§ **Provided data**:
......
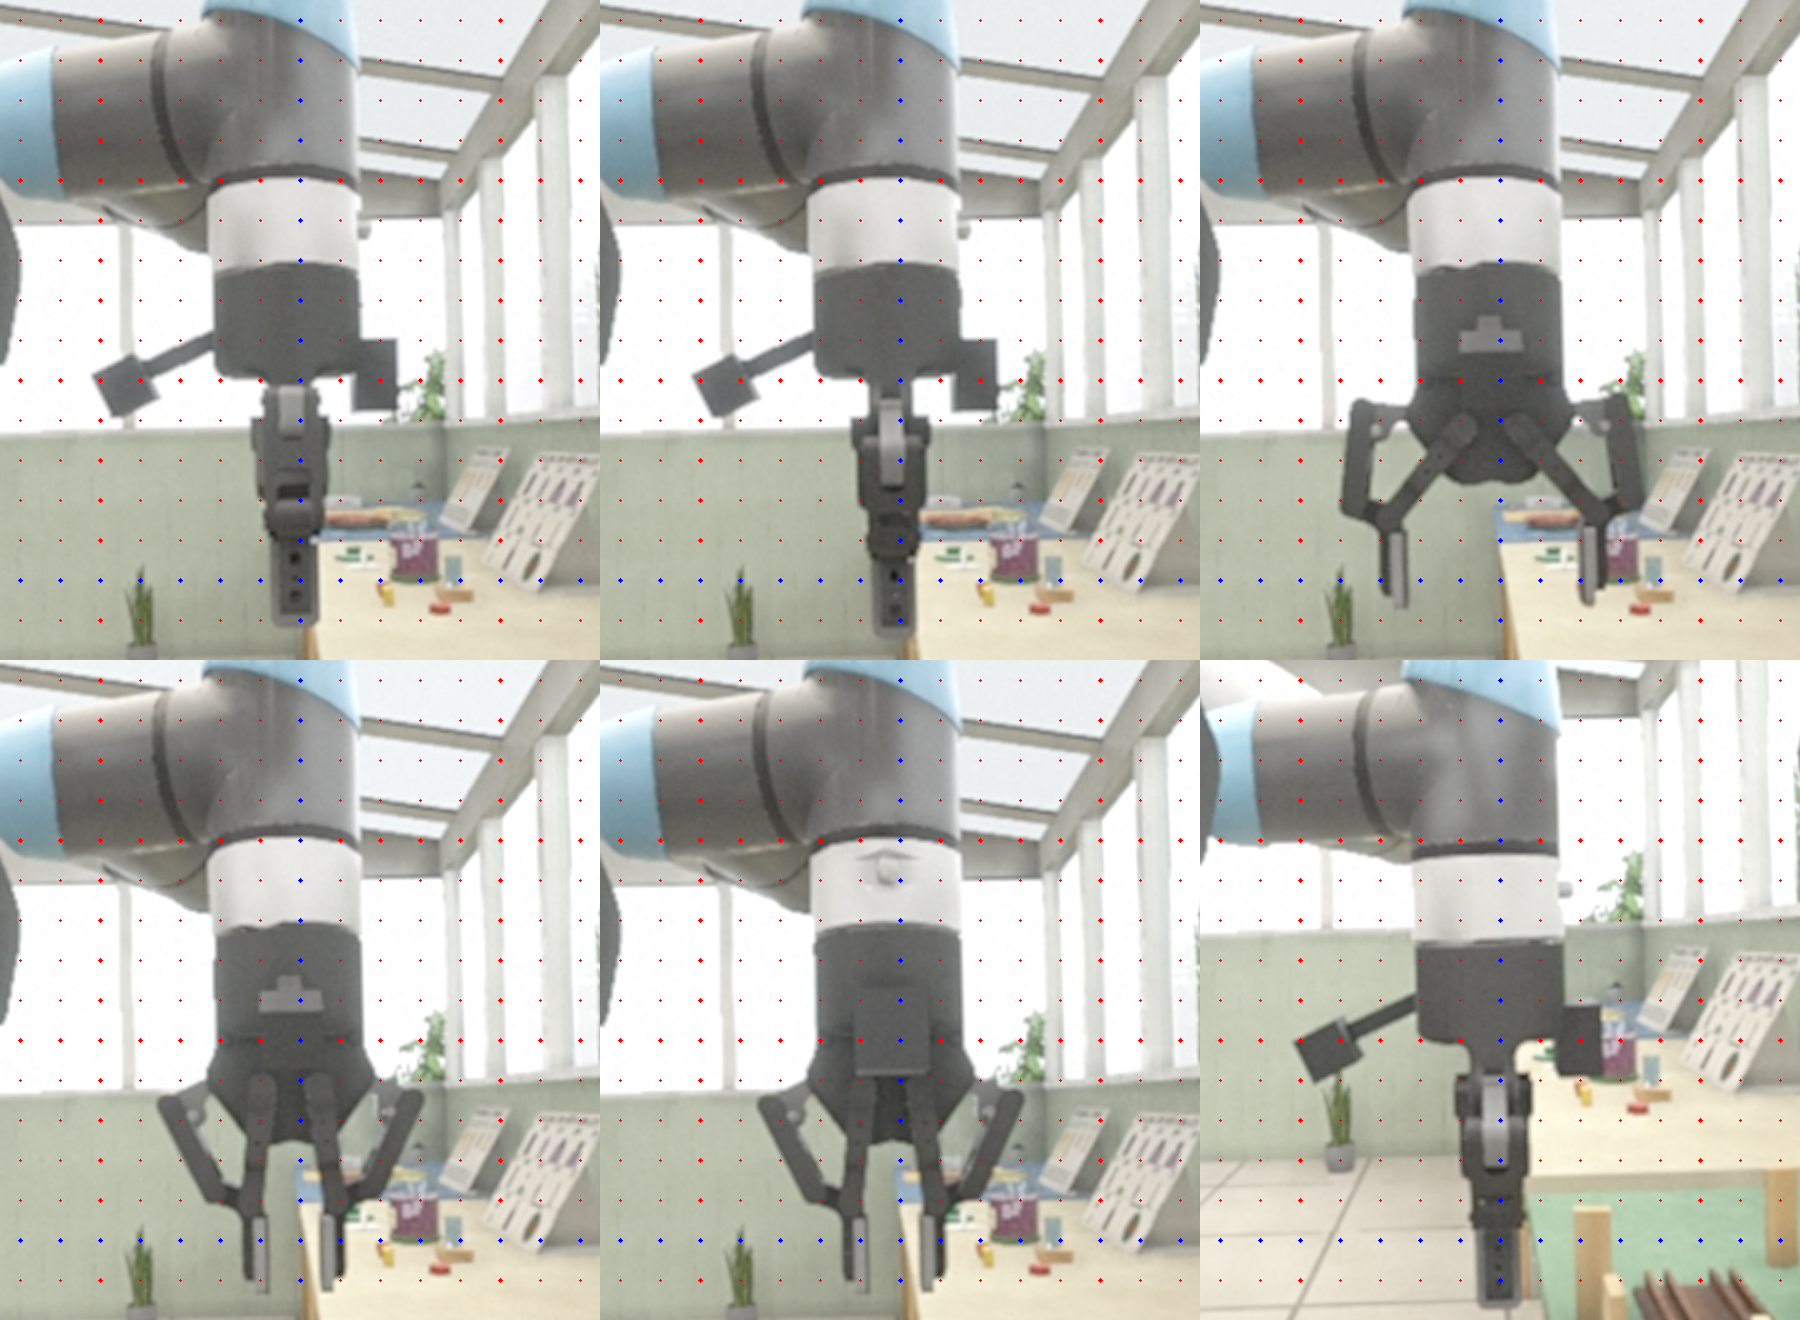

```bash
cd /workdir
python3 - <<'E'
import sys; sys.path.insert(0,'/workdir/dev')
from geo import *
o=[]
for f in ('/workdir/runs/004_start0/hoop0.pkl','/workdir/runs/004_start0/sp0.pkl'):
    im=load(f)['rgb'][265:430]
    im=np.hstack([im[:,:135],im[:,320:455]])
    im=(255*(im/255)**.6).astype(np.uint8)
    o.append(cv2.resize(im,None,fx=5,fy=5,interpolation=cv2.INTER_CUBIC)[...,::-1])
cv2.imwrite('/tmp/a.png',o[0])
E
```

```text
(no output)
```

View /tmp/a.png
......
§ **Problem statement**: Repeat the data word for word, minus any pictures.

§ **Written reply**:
```bash
cd /workdir
python3 - <<'E'
import sys; sys.path.insert(0,'/workdir/dev')
from geo import *
o=[]
for f in ('/workdir/runs/004_start0/hoop0.pkl','/workdir/runs/004_start0/sp0.pkl'):
    im=load(f)['rgb'][265:430]
    im=np.hstack([im[:,:135],im[:,320:455]])
    im=(255*(im/255)**.6).astype(np.uint8)
    o.append(cv2.resize(im,None,fx=5,fy=5,interpolation=cv2.INTER_CUBIC)[...,::-1])
cv2.imwrite('/tmp/a.png',o[0])
E
```

```text
(no output)
```

View /tmp/a.png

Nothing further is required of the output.